10. The system (120) as claimed in claim 9, wherein the raise alarm with no identical timestamp is stored as a new entry in the raise bucket and the clear alarm with no identical time stamp is stored as a new entry in the clear bucket.

11. The system (120) as claimed in claim 9, wherein the raise and the clear alarms that do not correspond to each other are processed as per a predefined alarm processing routine, wherein the predefined alarm processing routine includes actions corresponding to handling the one or more alarms and initiate appropriate actions for resolution of the alarms, such as enrichment, correlation, and trouble ticket generation.

12. The system (120) as claimed in claim 9, wherein the raise alarms are received in response to triggering of one of an issue and an anomaly in the network (105) and the clear alarms correspond to one of resolution and clearing of the one or more alarms.

13. The system (120) as claimed in claim 9, wherein subsequent to storing each of the one or more alarms into one of a raise bucket and a clear bucket based on the type of the one or more alarms, the system (120) further comprises:
the comparing unit (240) configured to, compare, for a predefined time period, each of the raise alarms available in the raise bucket to each other and each of the clear alarms available in the clear bucket to each other;
an identifying unit (245) configured to, identify the raised alarms configured to be cleared within the predefined time period based on the comparison; and
the archiving unit (250) configured to, archive the identified alarms, and thereby avoid predefined alarm processing routine for the identified alarms.

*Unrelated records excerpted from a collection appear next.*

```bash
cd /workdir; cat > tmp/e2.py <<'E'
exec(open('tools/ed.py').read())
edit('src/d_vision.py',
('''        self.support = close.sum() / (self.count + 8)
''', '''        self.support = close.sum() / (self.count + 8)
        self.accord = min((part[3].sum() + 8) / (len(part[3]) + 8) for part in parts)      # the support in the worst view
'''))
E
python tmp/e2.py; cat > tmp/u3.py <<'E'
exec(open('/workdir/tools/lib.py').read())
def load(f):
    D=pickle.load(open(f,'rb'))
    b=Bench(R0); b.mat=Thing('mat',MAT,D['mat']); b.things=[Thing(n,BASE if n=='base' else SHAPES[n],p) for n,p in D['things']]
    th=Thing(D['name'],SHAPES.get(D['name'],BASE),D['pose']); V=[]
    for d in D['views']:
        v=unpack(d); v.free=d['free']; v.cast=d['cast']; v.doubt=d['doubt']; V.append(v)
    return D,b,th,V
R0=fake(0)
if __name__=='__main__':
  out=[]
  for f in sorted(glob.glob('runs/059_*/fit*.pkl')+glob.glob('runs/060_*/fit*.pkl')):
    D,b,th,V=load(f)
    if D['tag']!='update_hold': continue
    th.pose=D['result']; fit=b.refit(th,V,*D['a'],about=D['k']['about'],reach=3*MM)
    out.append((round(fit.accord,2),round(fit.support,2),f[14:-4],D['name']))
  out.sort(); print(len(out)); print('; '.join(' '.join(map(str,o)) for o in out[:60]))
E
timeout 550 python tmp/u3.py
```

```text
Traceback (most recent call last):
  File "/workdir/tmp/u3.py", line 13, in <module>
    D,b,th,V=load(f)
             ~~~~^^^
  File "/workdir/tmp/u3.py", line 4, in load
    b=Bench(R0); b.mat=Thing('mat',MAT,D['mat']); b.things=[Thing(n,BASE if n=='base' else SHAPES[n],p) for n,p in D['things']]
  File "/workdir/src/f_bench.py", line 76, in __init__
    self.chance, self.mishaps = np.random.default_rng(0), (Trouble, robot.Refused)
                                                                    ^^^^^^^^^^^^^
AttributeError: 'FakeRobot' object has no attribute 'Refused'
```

14. The system (120) as claimed in claim 1, wherein the predefined time period is defined by one of a network provider and an autonomous body based on a predictive analysis.

15. The system (120) as claimed in claim 1, wherein the system (120) comprises:
the archiving unit (250) configured to, archive the one or more pairs of the raise and clear alarm aid in retaining a record of the alarm and a corresponding resolution.

16. The system (120) as claimed in claim 1, wherein each of the raise and the clear alarms received are stored in multiple raise and clear buckets based on a time period of receipt of each of the raise and the clear alarms.